Twenty years ago, a saying made the rounds in the scientific community: “It is only Artificial Intelligence until we understand how it works; then it becomes ‘Machine Learning.’”
Most people don’t care about the semantic gymnastics, and to be fair, the terms overlap significantly. But let’s be a bit pedantic for three minutes to clarify what Machine Learning actually is. It might not shock you, but having this clarity will definitely help you win your next “AI-at-the-water-cooler” conversation.
What is it, exactly?
At its core, Machine Learning (ML) is a field of computer science focused on using algorithms to generate new insights or “knowledge” from a given dataset without being explicitly programmed for every scenario.
To a modern reader, that might sound obvious. But forty years ago, no one in their right mind believed a machine could generate “true” knowledge. Back then, the dominant theory was the Feigenbaum Bottleneck (named after Edward Feigenbaum). He argued that AI could only be built by interviewing human experts and distilling their wisdom into a massive sequence of “if-then” statements.
Spoiler alert: He was wrong. It turns out that humans are actually quite bad at explaining how they know what they know.
Why “Machine” and not “Computer”?
Why do we call it “Machine” learning? It’s likely a nod to Alan Turing, who was writing about “intelligent machinery” long before the term “computer” became a household word. This is a crucial reminder: AI science is as old as the digital computer itself. It didn’t just appear out of thin air in 2017, no matter what your LinkedIn feed tells you.

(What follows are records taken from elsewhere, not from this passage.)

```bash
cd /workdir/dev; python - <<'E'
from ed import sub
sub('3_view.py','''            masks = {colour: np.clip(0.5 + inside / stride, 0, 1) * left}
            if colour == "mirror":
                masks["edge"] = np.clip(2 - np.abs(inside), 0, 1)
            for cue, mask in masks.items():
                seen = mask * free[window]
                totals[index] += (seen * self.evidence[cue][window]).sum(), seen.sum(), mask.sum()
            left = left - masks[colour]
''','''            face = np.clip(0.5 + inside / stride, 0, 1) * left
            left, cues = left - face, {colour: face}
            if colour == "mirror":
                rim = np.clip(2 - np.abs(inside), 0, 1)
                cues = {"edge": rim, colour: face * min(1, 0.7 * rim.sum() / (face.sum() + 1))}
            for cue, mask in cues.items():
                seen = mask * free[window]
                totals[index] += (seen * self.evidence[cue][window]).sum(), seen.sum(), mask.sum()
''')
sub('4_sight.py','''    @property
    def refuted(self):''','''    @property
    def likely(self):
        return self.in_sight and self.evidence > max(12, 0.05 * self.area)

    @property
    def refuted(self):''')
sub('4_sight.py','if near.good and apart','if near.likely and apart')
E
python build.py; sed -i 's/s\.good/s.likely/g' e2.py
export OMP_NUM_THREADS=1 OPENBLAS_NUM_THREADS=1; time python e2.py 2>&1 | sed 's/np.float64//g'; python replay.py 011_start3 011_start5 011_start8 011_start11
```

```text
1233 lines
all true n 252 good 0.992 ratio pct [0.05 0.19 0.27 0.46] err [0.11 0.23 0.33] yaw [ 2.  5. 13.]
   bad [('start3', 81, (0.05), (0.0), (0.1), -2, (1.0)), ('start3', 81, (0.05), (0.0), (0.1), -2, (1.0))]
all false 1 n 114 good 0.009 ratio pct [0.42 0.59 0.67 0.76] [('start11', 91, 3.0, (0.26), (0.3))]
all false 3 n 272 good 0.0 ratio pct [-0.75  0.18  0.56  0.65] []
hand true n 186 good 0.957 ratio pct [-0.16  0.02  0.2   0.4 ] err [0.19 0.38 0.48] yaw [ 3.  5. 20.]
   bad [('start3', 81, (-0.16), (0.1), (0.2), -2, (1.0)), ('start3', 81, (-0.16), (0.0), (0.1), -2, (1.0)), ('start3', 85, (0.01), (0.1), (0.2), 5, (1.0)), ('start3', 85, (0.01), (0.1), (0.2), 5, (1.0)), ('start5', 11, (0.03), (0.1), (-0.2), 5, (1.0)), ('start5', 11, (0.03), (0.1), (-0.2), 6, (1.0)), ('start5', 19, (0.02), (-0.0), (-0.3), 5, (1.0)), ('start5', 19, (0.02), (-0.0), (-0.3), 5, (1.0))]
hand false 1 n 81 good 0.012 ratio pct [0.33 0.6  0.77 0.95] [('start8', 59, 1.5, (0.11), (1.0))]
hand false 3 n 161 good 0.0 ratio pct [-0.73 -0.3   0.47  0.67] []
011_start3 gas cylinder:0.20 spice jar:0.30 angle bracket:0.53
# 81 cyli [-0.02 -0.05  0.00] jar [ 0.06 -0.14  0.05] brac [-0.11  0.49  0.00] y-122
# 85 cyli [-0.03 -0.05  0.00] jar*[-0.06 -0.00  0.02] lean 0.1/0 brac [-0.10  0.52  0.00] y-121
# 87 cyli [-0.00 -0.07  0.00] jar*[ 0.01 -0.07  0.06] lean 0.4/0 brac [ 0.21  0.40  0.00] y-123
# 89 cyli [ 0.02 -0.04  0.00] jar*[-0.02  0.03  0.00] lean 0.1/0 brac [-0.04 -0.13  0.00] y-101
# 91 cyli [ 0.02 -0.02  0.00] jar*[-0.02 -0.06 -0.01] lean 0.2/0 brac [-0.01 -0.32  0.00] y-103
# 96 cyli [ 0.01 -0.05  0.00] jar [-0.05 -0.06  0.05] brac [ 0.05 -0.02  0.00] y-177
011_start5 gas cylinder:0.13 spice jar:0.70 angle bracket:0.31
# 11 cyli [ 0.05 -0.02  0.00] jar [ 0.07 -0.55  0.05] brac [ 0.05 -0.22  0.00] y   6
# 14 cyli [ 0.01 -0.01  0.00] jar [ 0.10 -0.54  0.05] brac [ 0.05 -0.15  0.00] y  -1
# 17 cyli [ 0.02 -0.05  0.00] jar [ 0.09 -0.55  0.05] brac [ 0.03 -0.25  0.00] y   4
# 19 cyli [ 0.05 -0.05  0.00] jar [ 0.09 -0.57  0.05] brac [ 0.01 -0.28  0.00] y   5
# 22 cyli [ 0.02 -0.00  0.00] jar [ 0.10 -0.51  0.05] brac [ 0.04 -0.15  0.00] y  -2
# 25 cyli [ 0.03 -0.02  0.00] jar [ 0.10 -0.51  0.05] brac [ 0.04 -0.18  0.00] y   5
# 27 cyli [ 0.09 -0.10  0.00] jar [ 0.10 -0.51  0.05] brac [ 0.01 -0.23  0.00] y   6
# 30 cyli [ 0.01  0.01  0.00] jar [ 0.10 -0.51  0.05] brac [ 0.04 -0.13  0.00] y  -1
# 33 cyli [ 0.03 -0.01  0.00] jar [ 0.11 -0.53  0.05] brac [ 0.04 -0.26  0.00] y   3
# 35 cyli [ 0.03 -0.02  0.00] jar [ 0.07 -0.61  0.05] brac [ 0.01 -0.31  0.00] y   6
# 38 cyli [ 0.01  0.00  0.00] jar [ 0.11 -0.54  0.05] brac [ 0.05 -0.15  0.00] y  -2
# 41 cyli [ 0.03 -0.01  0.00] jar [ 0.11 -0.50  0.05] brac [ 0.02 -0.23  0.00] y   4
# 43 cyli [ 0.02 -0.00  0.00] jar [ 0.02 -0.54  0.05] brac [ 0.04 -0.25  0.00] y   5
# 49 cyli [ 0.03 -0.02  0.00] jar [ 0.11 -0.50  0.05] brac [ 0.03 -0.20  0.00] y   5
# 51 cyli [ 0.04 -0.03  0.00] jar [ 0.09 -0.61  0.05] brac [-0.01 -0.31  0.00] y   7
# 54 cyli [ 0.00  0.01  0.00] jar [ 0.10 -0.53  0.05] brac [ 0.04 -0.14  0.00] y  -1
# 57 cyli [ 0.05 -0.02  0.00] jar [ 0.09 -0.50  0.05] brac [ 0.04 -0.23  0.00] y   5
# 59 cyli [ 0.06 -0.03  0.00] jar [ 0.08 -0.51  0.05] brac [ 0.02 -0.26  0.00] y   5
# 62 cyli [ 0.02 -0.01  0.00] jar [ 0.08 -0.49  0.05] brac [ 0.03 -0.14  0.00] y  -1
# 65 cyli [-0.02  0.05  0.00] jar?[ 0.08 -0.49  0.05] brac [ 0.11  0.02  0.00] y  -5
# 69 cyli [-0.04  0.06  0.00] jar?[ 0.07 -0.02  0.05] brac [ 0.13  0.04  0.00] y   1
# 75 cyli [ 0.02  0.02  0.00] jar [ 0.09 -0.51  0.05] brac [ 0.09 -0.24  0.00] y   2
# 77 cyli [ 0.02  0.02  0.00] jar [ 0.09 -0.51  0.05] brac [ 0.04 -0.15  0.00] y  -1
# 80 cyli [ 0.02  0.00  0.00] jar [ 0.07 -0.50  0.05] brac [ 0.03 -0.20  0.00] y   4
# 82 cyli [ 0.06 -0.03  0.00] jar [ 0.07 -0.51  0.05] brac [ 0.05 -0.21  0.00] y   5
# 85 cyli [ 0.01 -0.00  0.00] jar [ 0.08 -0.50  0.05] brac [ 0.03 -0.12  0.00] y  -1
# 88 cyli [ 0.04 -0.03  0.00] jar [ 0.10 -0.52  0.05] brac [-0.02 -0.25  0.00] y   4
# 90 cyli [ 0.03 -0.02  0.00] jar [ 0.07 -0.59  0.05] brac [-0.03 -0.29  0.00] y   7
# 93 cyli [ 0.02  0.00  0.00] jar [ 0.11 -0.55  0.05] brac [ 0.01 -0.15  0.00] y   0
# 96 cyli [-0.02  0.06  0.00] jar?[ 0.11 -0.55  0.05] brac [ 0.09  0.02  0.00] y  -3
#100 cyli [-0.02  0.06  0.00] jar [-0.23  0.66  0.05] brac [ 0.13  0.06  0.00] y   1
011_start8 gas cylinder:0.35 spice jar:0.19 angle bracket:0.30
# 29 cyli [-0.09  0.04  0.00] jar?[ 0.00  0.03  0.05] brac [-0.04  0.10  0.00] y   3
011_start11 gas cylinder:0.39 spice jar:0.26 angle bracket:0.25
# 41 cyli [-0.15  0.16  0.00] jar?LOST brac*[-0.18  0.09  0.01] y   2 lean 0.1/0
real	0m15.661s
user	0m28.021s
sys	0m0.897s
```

The Magic of “New Knowledge”
When we talk about “learning” or “knowledge generation,” we are talking about a machine discovering rules that weren’t in the original input. One of the earliest “Aha!” moments for ML involved a computer figuring out a strategy for a notoriously difficult chess endgame. Instead of just calculating every move, the computer generated its own simple rules, like “Keep the king toward the center” and “Use the rook to push the opponent toward the edge.” At the time, it felt like magic. Today, we’re so used to probabilistic thinking that we brush it off as “the machine just spotted patterns in the data.” While that’s true, the real breakthrough was the machine’s ability to create a strategy that a human could then read, understand, and evaluate.
The LLM Twist
Here is the catch: This “explainable” knowledge is almost the opposite of how Large Language Models (LLMs) work today.
While an LLM is trained using machine learning, it doesn’t output a set of neat, human-readable rules. It trains billions of “weights”—numbers that don’t mean anything in isolation. We get the right answer, but we lose the ability to inspect the “why” behind it. The “learning” is hidden in a black box.